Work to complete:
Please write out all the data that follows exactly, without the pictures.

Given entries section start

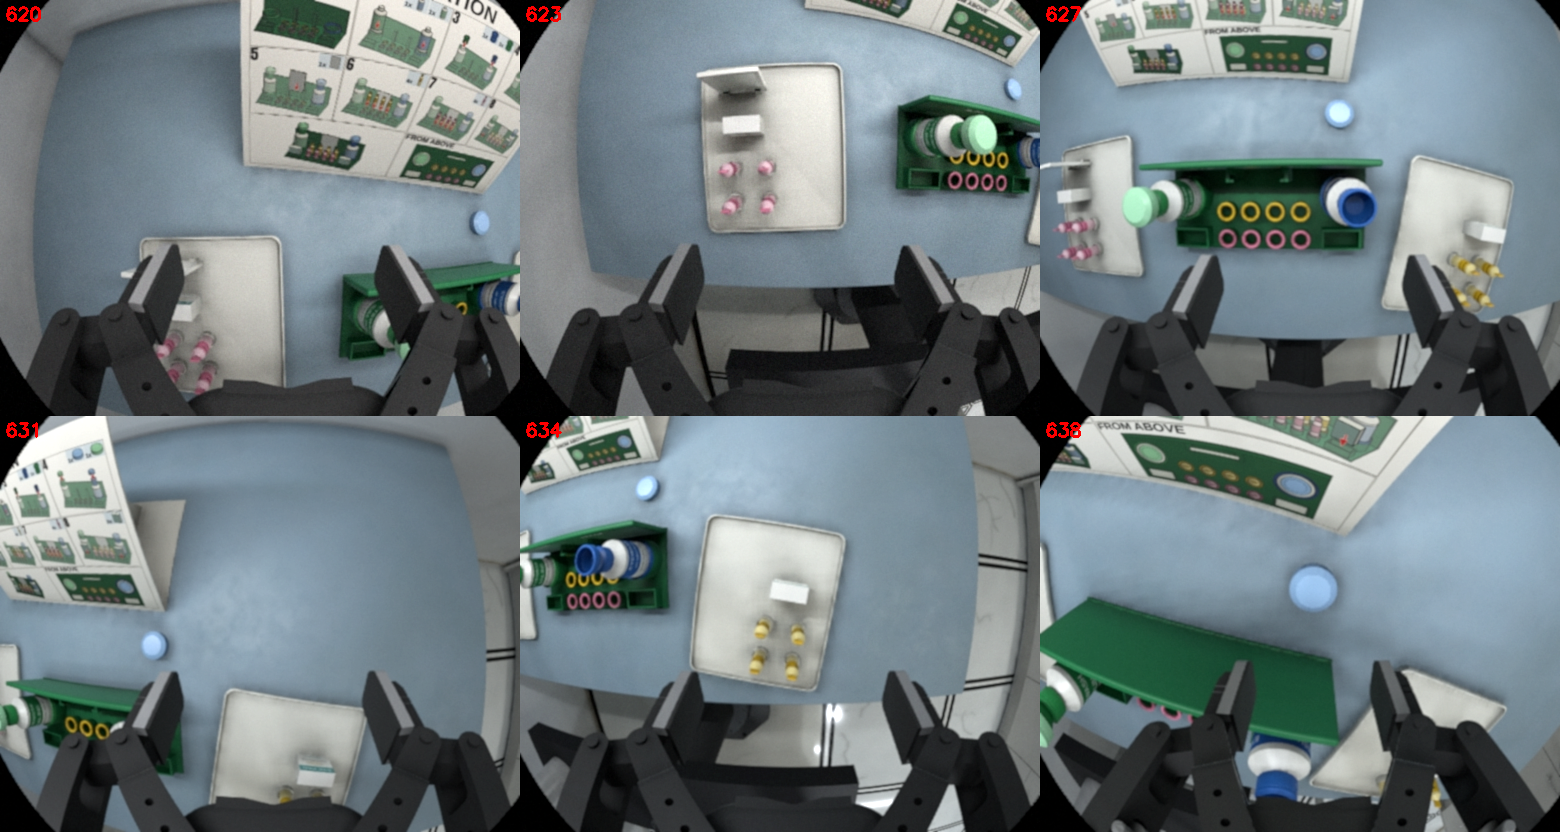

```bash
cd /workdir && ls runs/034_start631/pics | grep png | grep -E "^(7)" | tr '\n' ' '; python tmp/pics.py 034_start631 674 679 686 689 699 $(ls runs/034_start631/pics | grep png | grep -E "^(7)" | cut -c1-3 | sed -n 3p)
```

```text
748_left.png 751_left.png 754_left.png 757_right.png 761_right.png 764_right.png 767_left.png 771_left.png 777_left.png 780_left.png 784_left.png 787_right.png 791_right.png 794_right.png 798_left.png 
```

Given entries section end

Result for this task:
```bash
cd /workdir && ls runs/034_start631/pics | grep png | grep -E "^(7)" | tr '\n' ' '; python tmp/pics.py 034_start631 674 679 686 689 699 $(ls runs/034_start631/pics | grep png | grep -E "^(7)" | cut -c1-3 | sed -n 3p)
```

```text
748_left.png 751_left.png 754_left.png 757_right.png 761_right.png 764_right.png 767_left.png 771_left.png 777_left.png 780_left.png 784_left.png 787_right.png 791_right.png 794_right.png 798_left.png 
```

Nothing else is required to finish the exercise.